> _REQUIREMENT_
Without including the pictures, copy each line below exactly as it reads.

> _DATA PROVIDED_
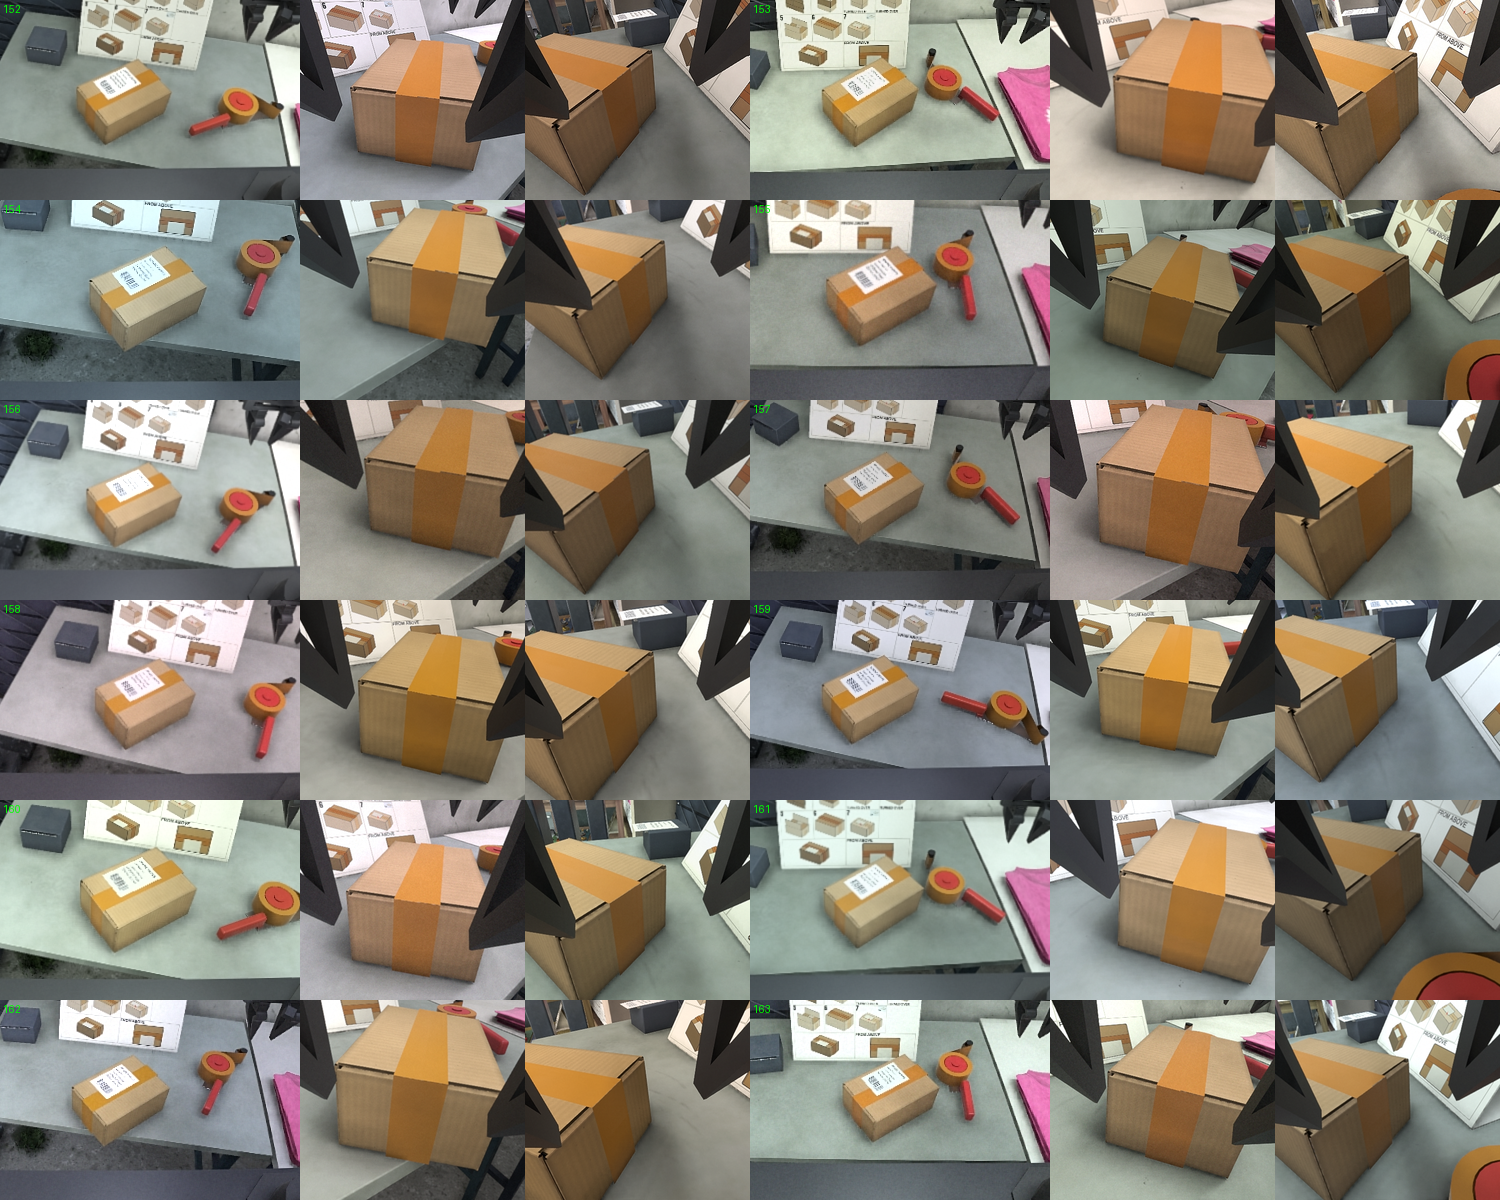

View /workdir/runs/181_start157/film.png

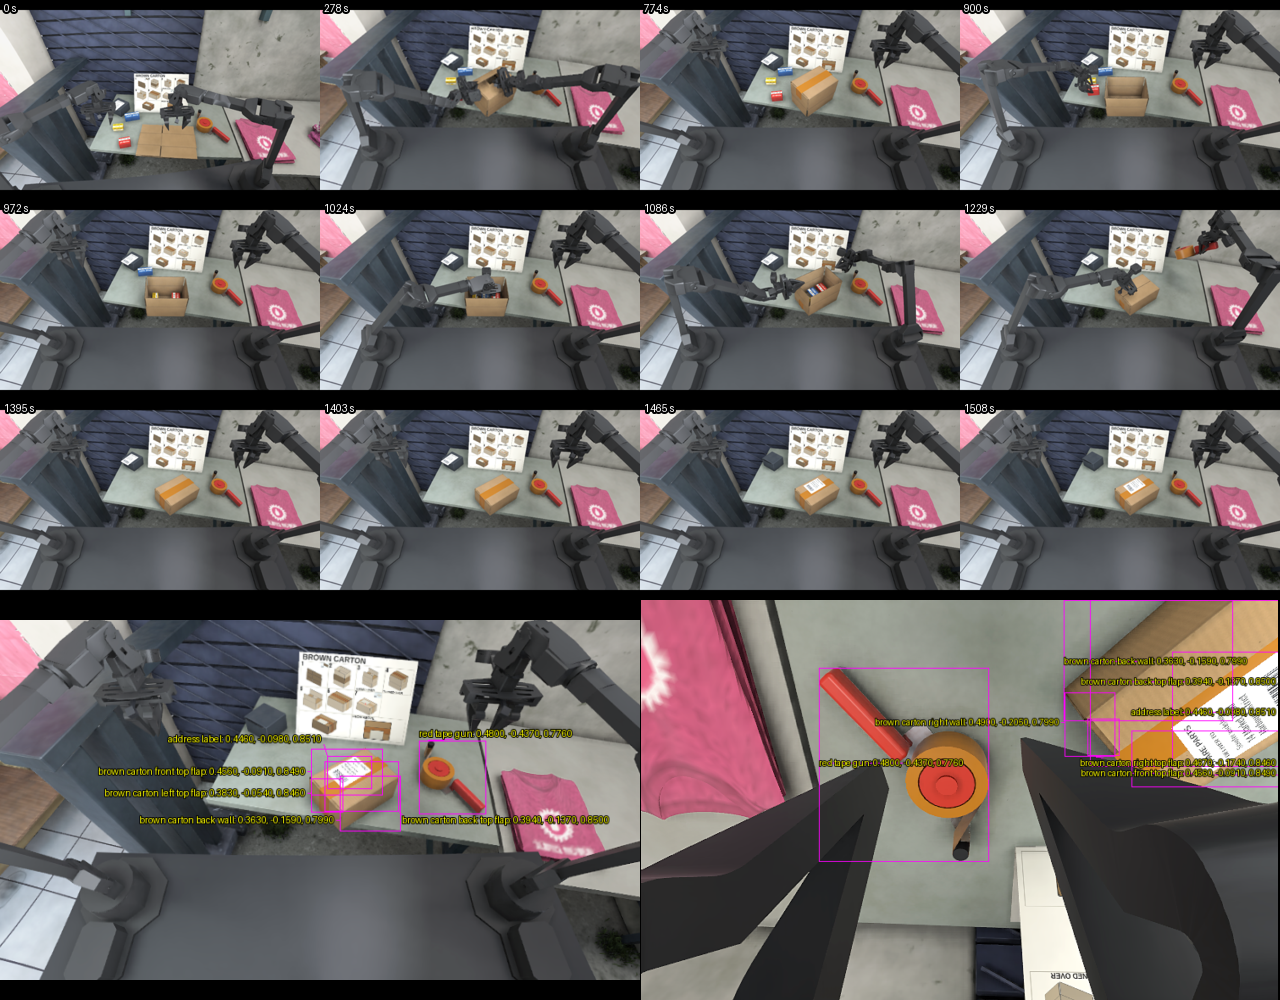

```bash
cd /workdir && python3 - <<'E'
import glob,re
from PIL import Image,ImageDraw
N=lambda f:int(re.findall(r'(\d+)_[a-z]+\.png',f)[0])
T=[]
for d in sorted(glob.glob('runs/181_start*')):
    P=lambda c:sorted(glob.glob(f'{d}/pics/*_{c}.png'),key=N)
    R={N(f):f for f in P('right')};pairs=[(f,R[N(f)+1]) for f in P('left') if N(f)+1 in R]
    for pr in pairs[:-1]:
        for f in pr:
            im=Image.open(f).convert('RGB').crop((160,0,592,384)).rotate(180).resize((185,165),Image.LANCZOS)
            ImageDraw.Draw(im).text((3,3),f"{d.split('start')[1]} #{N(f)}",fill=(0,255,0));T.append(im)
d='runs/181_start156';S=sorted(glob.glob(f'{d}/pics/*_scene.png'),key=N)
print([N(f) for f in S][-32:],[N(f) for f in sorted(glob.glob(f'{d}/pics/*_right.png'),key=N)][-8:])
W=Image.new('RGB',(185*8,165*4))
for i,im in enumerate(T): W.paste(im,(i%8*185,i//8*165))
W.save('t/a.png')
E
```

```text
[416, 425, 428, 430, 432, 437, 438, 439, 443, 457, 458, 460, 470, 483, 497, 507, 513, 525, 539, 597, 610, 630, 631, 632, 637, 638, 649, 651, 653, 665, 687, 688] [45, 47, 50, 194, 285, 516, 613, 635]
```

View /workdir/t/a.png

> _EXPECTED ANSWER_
View /workdir/runs/181_start157/film.png


```bash
cd /workdir && python3 - <<'E'
import glob,re
from PIL import Image,ImageDraw
N=lambda f:int(re.findall(r'(\d+)_[a-z]+\.png',f)[0])
T=[]
for d in sorted(glob.glob('runs/181_start*')):
    P=lambda c:sorted(glob.glob(f'{d}/pics/*_{c}.png'),key=N)
    R={N(f):f for f in P('right')};pairs=[(f,R[N(f)+1]) for f in P('left') if N(f)+1 in R]
    for pr in pairs[:-1]:
        for f in pr:
            im=Image.open(f).convert('RGB').crop((160,0,592,384)).rotate(180).resize((185,165),Image.LANCZOS)
            ImageDraw.Draw(im).text((3,3),f"{d.split('start')[1]} #{N(f)}",fill=(0,255,0));T.append(im)
d='runs/181_start156';S=sorted(glob.glob(f'{d}/pics/*_scene.png'),key=N)
print([N(f) for f in S][-32:],[N(f) for f in sorted(glob.glob(f'{d}/pics/*_right.png'),key=N)][-8:])
W=Image.new('RGB',(185*8,165*4))
for i,im in enumerate(T): W.paste(im,(i%8*185,i//8*165))
W.save('t/a.png')
E
```

```text
[416, 425, 428, 430, 432, 437, 438, 439, 443, 457, 458, 460, 470, 483, 497, 507, 513, 525, 539, 597, 610, 630, 631, 632, 637, 638, 649, 651, 653, 665, 687, 688] [45, 47, 50, 194, 285, 516, 613, 635]
```

View /workdir/t/a.png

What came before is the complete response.